Kugler's observation, that she revisits the ARC conversations throughout the year and that they inform her professional and personal life, describes exactly this kind of inheritance in motion: a community of discourse that provides orientation beyond the moment.[^1] When such communities thin or break, individuals are left constructing meaning from scratch. The psychological literature documents what follows: rising rates of anxiety, depression, and what researchers now call deaths of despair, driven by suicide, overdose, and alcoholic liver disease, conditions that track meaning deficit more closely than material scarcity.
The therapeutic alliance, at its best, is a temporary scaffold for rebuilding what should be transmitted by a functioning civilization.
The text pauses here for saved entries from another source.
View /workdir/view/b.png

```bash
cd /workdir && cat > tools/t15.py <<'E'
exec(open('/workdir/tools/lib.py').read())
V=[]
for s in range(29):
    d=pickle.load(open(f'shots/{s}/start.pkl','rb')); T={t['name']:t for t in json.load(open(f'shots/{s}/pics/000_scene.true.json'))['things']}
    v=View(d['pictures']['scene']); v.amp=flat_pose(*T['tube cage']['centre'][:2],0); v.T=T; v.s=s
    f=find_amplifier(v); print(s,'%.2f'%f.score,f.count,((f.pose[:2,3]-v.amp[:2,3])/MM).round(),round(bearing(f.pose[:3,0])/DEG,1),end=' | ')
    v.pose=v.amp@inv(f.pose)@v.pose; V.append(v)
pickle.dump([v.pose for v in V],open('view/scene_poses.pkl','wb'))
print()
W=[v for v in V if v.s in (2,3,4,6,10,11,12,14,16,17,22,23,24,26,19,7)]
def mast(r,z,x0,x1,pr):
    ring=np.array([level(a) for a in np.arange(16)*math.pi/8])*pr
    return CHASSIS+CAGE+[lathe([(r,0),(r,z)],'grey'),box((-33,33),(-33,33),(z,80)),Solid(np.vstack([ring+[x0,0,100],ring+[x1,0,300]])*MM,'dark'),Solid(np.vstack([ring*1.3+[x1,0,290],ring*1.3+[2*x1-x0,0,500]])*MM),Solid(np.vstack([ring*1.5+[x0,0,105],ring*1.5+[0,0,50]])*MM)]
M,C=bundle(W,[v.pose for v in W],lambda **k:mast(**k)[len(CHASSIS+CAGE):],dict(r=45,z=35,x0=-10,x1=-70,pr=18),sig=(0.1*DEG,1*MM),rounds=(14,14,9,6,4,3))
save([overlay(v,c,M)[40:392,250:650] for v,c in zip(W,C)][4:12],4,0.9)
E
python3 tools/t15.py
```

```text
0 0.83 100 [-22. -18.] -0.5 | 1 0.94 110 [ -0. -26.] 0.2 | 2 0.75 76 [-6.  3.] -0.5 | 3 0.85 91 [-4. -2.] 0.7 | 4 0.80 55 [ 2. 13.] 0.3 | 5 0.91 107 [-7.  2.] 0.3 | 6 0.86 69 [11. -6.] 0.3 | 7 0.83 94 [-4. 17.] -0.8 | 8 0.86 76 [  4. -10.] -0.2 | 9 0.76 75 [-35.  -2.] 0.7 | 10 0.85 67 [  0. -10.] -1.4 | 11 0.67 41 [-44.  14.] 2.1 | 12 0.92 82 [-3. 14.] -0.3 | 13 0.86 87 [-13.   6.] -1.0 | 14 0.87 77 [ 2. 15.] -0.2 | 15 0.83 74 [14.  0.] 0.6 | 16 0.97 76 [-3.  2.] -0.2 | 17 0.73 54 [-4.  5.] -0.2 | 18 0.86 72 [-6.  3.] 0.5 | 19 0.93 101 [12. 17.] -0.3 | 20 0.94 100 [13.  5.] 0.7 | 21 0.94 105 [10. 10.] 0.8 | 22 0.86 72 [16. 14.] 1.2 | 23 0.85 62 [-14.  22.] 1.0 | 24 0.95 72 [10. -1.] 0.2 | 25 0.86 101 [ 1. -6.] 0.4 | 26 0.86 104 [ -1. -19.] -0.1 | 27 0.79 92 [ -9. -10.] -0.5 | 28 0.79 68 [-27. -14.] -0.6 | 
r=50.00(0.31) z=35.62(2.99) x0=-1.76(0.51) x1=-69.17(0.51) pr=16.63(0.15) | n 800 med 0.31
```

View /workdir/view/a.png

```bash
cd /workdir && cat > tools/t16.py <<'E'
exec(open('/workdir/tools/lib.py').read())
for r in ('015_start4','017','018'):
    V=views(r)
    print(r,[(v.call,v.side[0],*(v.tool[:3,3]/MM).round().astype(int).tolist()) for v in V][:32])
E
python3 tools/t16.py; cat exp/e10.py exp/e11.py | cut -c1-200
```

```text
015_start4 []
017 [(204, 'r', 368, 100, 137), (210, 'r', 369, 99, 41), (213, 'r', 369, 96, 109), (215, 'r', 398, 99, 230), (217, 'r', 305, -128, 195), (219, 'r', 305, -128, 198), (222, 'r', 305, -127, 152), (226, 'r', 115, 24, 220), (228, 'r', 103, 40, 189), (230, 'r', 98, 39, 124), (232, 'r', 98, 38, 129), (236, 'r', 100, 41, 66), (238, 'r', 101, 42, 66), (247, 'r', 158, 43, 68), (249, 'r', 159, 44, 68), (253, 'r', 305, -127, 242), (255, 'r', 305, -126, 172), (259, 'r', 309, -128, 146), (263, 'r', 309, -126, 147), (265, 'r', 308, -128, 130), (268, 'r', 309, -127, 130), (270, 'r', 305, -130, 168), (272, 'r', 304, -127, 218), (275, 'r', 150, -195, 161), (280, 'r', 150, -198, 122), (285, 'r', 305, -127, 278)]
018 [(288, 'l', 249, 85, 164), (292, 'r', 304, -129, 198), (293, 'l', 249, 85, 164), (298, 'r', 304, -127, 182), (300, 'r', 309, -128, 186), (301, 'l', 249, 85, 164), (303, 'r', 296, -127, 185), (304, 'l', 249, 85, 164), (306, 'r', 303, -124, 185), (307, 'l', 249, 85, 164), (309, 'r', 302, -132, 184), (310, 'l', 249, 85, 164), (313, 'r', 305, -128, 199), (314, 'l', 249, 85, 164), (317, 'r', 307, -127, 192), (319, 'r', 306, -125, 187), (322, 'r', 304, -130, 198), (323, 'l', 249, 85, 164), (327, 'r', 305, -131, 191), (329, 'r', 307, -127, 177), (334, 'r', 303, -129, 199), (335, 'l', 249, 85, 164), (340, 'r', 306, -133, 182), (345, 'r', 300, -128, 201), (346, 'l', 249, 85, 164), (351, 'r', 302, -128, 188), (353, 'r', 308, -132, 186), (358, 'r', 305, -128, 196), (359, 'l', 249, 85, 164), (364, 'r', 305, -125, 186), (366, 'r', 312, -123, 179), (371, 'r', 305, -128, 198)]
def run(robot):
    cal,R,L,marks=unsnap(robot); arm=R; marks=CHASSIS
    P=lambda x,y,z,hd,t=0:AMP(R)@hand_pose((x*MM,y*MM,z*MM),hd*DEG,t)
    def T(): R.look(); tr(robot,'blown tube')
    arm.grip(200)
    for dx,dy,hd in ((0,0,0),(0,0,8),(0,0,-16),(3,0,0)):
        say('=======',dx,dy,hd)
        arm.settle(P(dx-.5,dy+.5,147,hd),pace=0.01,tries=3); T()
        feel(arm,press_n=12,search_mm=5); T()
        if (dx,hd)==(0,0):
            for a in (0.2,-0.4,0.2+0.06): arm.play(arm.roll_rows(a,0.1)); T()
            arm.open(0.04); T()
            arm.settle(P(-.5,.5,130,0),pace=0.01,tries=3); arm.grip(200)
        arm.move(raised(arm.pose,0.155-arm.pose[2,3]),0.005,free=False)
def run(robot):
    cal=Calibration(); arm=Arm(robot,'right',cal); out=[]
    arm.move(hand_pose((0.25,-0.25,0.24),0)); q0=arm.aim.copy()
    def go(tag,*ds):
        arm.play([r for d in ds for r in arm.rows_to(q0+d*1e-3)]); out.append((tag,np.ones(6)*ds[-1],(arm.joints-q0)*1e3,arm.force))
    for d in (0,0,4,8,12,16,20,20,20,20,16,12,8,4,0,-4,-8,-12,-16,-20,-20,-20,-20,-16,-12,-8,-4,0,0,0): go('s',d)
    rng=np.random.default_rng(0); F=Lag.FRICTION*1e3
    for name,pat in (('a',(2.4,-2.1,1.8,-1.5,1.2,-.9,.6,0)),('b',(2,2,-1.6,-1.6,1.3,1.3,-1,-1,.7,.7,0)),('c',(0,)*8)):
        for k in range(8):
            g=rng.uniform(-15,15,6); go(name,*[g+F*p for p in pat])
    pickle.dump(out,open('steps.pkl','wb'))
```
The ARC conference, whatever one makes of its politics, was asking whether the scaffolding has become a permanent substitute for the building.
Getting the person right
Katy Faust's focus on children's rights pressed a point that runs through the conference's broader argument: the structures that form persons, families, stable communities, moral frameworks with genuine content, are the conditions under which persons can actually develop, not optional features of a good society.[^3]
The Catholic Christian tradition has been thinking systematically about these conditions longer than any other intellectual tradition in the West. Its anthropology is a foundation to be inhabited, not a starting point to be transcended. When the person is understood as relational, rational, free, morally accountable, and oriented toward transcendence, the therapeutic relationship changes character. A clinical encounter grounded in this anthropology becomes participation in a person's genuine movement toward wholeness, a different thing from symptom relief, though it produces that too.
The ARC conference asked what a civilization needs to remember about itself in order to survive. Catholic anthropology has a precise answer: it needs to remember what a person is.
References
[^1]: Andreas Thonhauser, "International Conference Promotes the West's Founding Principles," National Catholic Register, July 2, 2026. [^2]: Tyler J. VanderWeele et al., "Association Between Religious Service Attendance and Lower Suicide Rates Among US Women," JAMA Psychiatry 73, no. 8 (2016): 845–851. [^3]: Paul C. Vitz, William Nordling, and Craig Steven Titus, eds., A Catholic Christian Meta-Model of the Person: Integration with Psychology and Mental Health Practice (Dives in Misericordia, VA: Divine Mercy University Press, 2020).